Negotiations over healthcare are giving faculty union leaders and college administrators headaches, stomach pain and hot flashes. Talks so far have been prescription for heartache and hurt feelings.
Representatives of employees and the college are not anywhere close to agreement on healthcare and benefit costs, according to faculty union president Professor Eric Maag. Healthcare talks can be as complicated as the nervous system and raise blood pressure like sodium, he said.
Healthcare prices are determined by the Voluntary Employees Beneficiary Association (VEBA). Faculty union vice president Professor Frank Post said there are 10 tiers. Tier One contains the highest costs and Tier 10 the lowest. SWC is on Tier One¬¬, the most expensive.
Maag said there were three factors that inflame healthcare prices and VEBA. They are the district’s contribution to the healthcare fund, competition between Kaiser and the health maintenance organizations (HMO) and employee opt-outs.
District contribution for full-time employees is $5,200. It is a flat rate, meaning if the cost for insurance increases, the employees have to pay more to meet the higher prices. They have had some help, however.
“The district has acknowledged that it’s not adequate,” Maag said. “So it has put more money into the system.”
Maag said the district contributes $800,000 per contract. Another fund is provided by the governing board on a year-by-year basis. This year it is $400,000. Even that, plus the $5,200, Maag said, is not enough to cover the increase in healthcare prices.
“Even though the district put in more money,” he said, “we still have people who are paying more out of pocket this year for their healthcare than they were this time last year.”
Factor two is equalizing the Kaiser plans and the HMOs, Maag said. VEBA wants Kaiser and the HMOs to be competitive. The idea is to bring in better service and lower prices.
Opt-outs are the third factor. An employee may choose not to take the district coverage and instead keep the $5,200 as cash. Post said opting out has damaged the employees’ ability to purchase affordable healthcare.

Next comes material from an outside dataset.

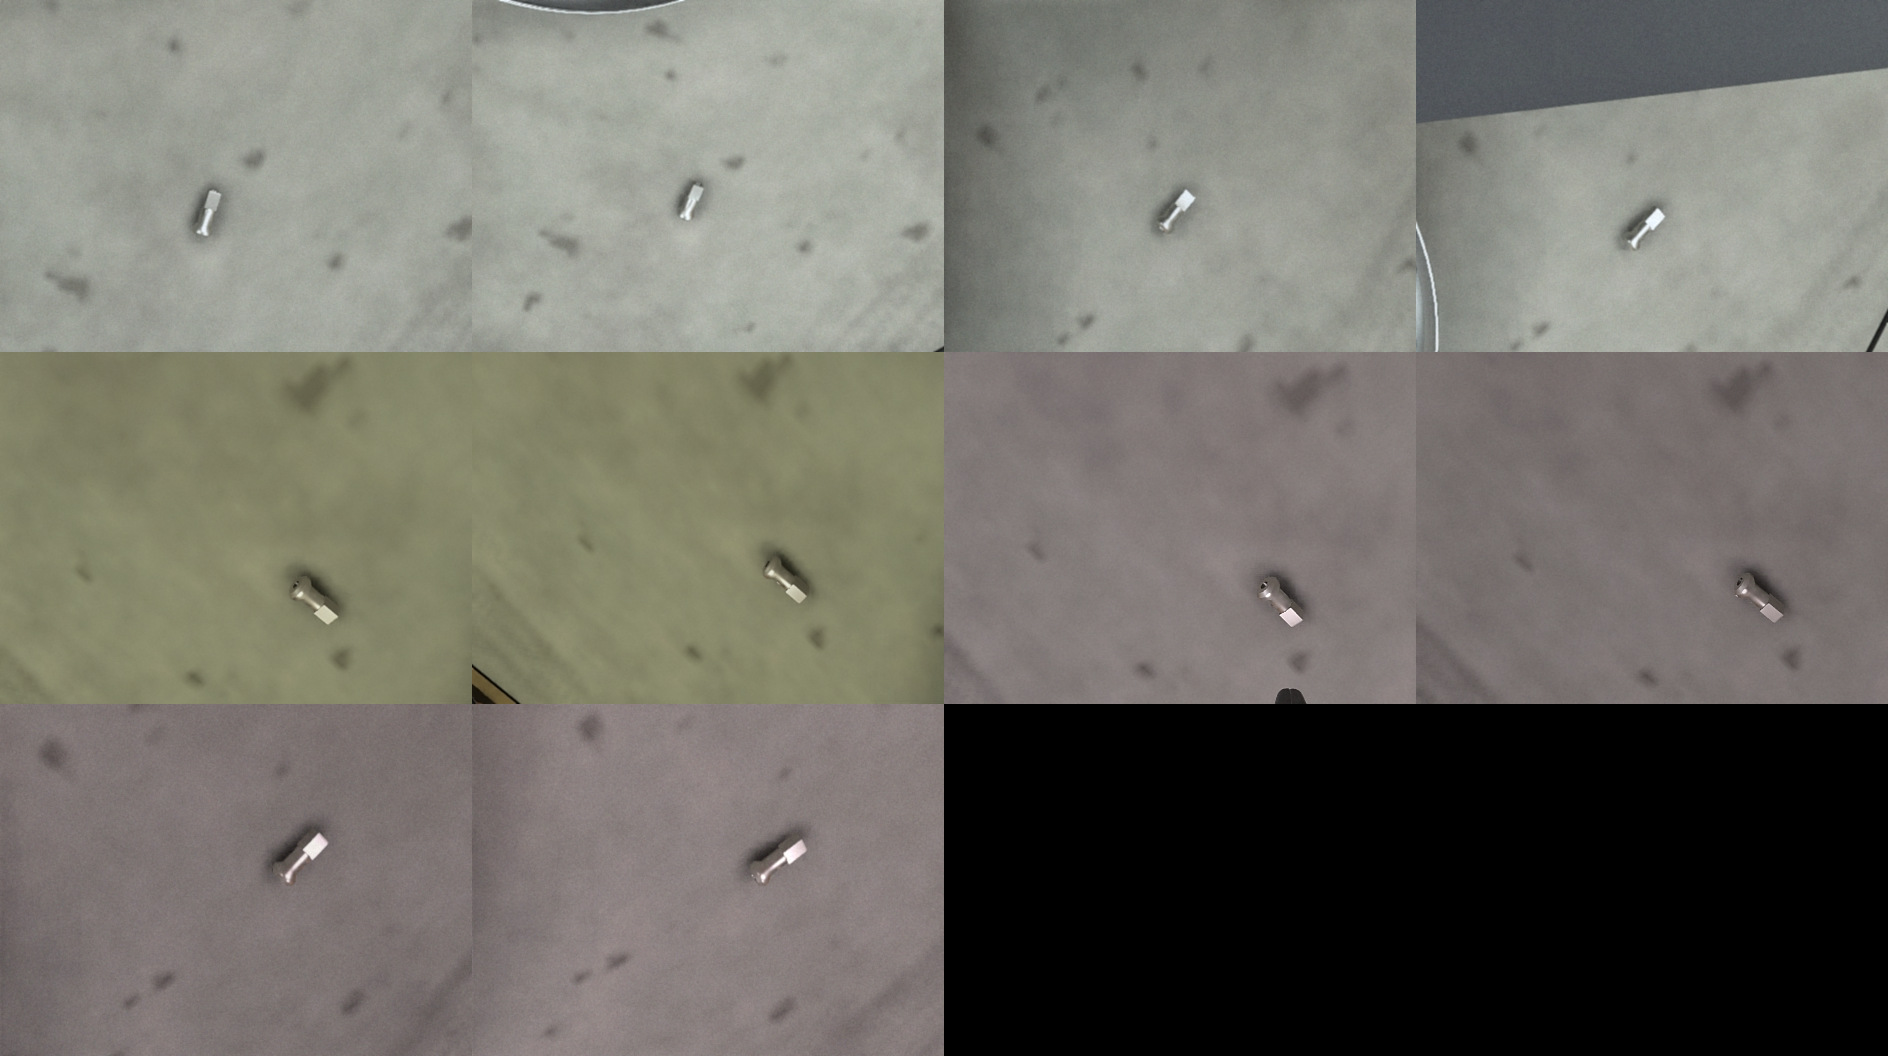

“While health and welfare costs were low, it wasn’t such a significant thing that people were opting out,” he said. “However, as health and welfare costs across the nation have increased, our service provider, which is currently VEBA, views that negatively. Therefore, we’re placed in a lower tier rate, which means it (insurance) costs more.”
Newer employees cannot opt out. More senior employees can collect the $5,200 as long as they continue to opt out. Once an employee opts back in, s/he cannot opt out again.
VEBA does not want employees withdrawing from district-provided healthcare and taking the $5,200, Maag said, because the money could be spread around and decrease the price for everyone. This would also increase the employees’ total contribution pool, giving SWC a chance to move up on VEBA’s tier scale and qualify for cheaper insurance.
Maag said there are employees who feel they should be able to receive the $5,200 if they choose not to receive healthcare from the district. The rebuttal is that the $5,200 is part of a benefits package, and if an employee chooses not to take his benefits, then s/he should not receive the cash.
Part-time instructors are not covered by district insurance unless they have at least 50 percent of a full-time workload. For example, if an adjunct has a 61 percent workload, the district contributes 61 percent of that person’s healthcare costs. This goes on up until 67 percent. California Education Code states if an instructor works 67 percent (or above) of a full-time workload for more than a year, s/he can apply to have the district cover the corresponding percentage for healthcare costs permanently.
Female instructors can find themselves in a vicious cycle, Maag said. Adjuncts do not receive maternity leave. A pregnant part-timer would have to work to pay for her own healthcare, but would not be able to teach a physical class.
Maag said the system needs an overhaul. Faculty need to have a sensible contribution from the college, he said, of $10,000 to $12,000. Opt-outs need to end, he said, and the bargaining units should meet five to six months earlier to avoid the last-minute panic.
Post said there should be no taking sides on the opt-out issue.
“We want to look out for our employees as a whole and we want to look out for our students as a whole.”
Health care is a necessity, he said.
“It’s proven that prevention is a key to a longer, healthy, fruitful life.”